L’image de couverture montre la « barrière de sécurité ». Il aurait été bien difficile de mettre un visage de colon pour illustrer les pages qui traitent du sujet. En montrant le mur qui serpente littéralement, nous voulions illustrer qu’il n’y a pas de contours qui soient simples dans ce pays, pas même ceux de la colonisation.
Mais afin d’être précis dans la description de la photo, il a fallu se pencher sur les cartes de Jérusalem et ses limites. Deux heures de consultation plus tard, il apparaît que tout de nouveau est très compliqué et qu’il n’y a pas de consensus sur la question. Le site de la municipalité de Jérusalem se garde (au moins en anglais) d’éclaircir sa position. En croisant et recroisant les cartes et les données : nous sommes bien dans Jérusalem et ce mur entoure le camp de réfugiés de Shuafat. Ainsi au cœur de la Ville Sainte il y a un camp de réfugiés ! En fait il y a en a deux, le second étant le camp d’Anata tout proche. Leurs histoires sont différentes mais ils partagent d’être tout ou partie cernés par le mur.

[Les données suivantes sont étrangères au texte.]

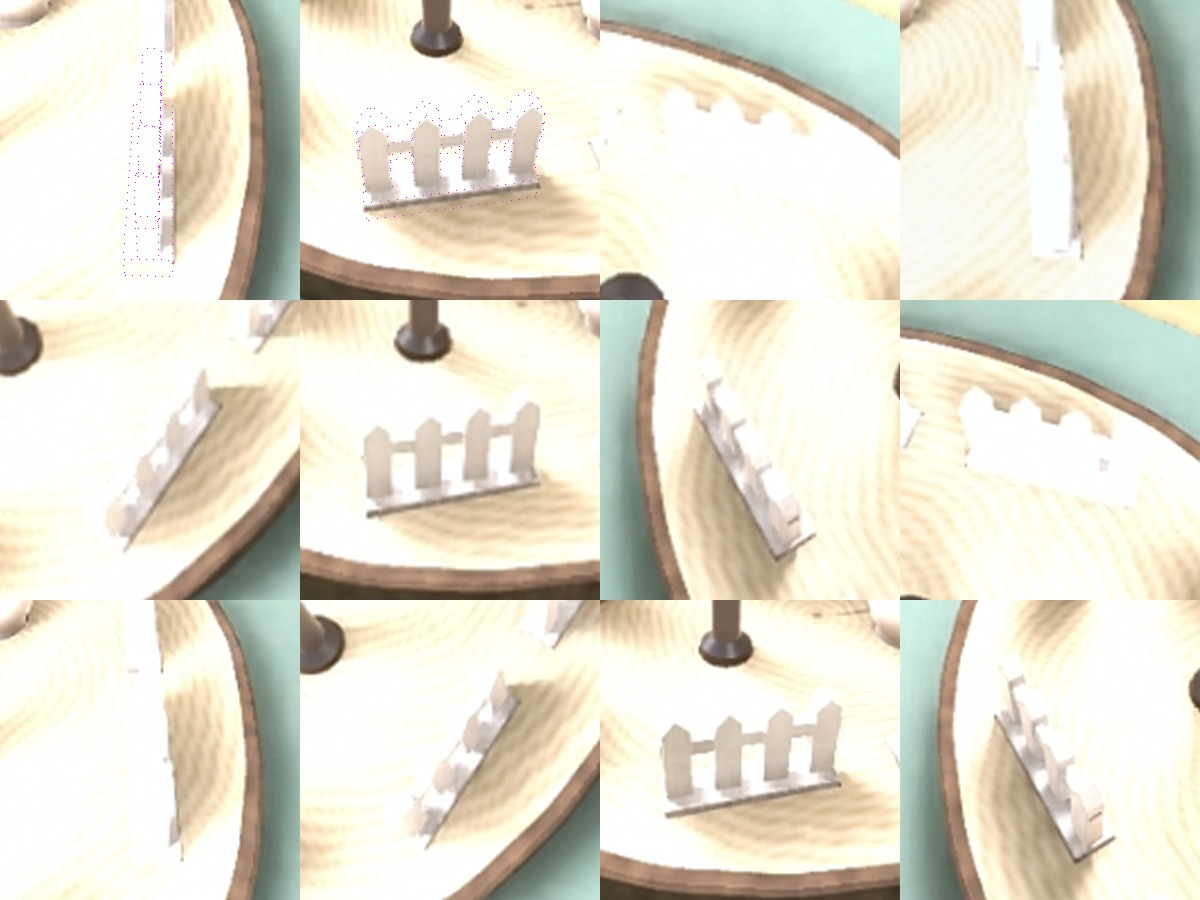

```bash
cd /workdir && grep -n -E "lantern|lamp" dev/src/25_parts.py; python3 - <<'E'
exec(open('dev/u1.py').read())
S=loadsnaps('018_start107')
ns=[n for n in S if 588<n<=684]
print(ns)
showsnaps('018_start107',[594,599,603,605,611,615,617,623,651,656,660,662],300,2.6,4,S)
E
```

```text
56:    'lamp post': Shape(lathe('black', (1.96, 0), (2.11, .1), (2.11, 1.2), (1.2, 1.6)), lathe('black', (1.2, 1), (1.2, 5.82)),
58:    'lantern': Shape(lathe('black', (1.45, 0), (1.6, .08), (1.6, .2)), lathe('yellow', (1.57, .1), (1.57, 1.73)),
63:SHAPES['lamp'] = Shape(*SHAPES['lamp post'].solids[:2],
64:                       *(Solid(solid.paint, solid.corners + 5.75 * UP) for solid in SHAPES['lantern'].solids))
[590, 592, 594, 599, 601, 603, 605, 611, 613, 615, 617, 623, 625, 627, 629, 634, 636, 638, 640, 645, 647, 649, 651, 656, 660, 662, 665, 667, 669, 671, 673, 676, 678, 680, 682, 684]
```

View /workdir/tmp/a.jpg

Des réfugiés d’où ? Ceux du camp de Shuafat, actuellement 20 000 à 25 000 habitants, sont les descendants des 1 500 Palestiniens « évacués » en 1967 du quartier juif de la Vieille Ville annexée et dont les maisons ont été détruites pour agrandir le quartier et permettre la construction de la grande place devant le Mur occidental (Kotel). Leur situation administrative est incroyablement compliquée comme le rapporte Ir Amim, une organisation israélienne qui concentre son action d’observation sur la ville de Jérusalem.
Les uns sont détenteurs de l’identité de Jérusalem (10 à 15 mille), les autres non. Certains sont enregistrés comme réfugiés (10 000). «À l’intérieur du camp, l’ONU fournit des services de base aux réfugiés, alors que la municipalité de Jérusalem et l’État d’Israël sont obligés de subvenir aux besoins de tous les autres résidants de Jérusalem à l’intérieur du camp. Les résidants du camp ne payent pas de taxes municipales puisque l’ONU s’occupe de l’infrastructure de base telle que la collecte des ordures et l’entretien des routes à l’intérieur du camp ; il est également responsable de la fourniture de l’éducation et des services sociaux de base aux réfugiés. Les résidants du camp qui ne sont pas des réfugiés ont droit aux mêmes services d’éducation et d’aide sociale que les autres résidants de la ville.»
Plus on entre dans le détail, plus la question de Jérusalem apparaît dans sa complexité. Les maisons que l’on voit à l’horizon sont celles de Pisgat Zeev, au regard du Droit International : une colonie israélienne sur le territoire dévolu à la Palestine. Mais peut-on envisager de démanteler ce type de colonie, banlieue immédiate du tissu urbain ? Il serait juste de ne pas le faire comme il serait juste de donner la liberté aux habitants de Shuafat plutôt que de les parquer dans leur camp de réfugiés. En Terre Sainte des Palestiniens et parmi eux des chrétiens sont prêts à d’importantes concessions pour vivre en paix à côté des Israéliens mais ils attendent qu’elles puissent être faites dans un esprit de justice et non dans un rapport de forces permanent.
En attendant que les politiques cessent leur bras de fer, Jérusalem n’envie rien à Berlin.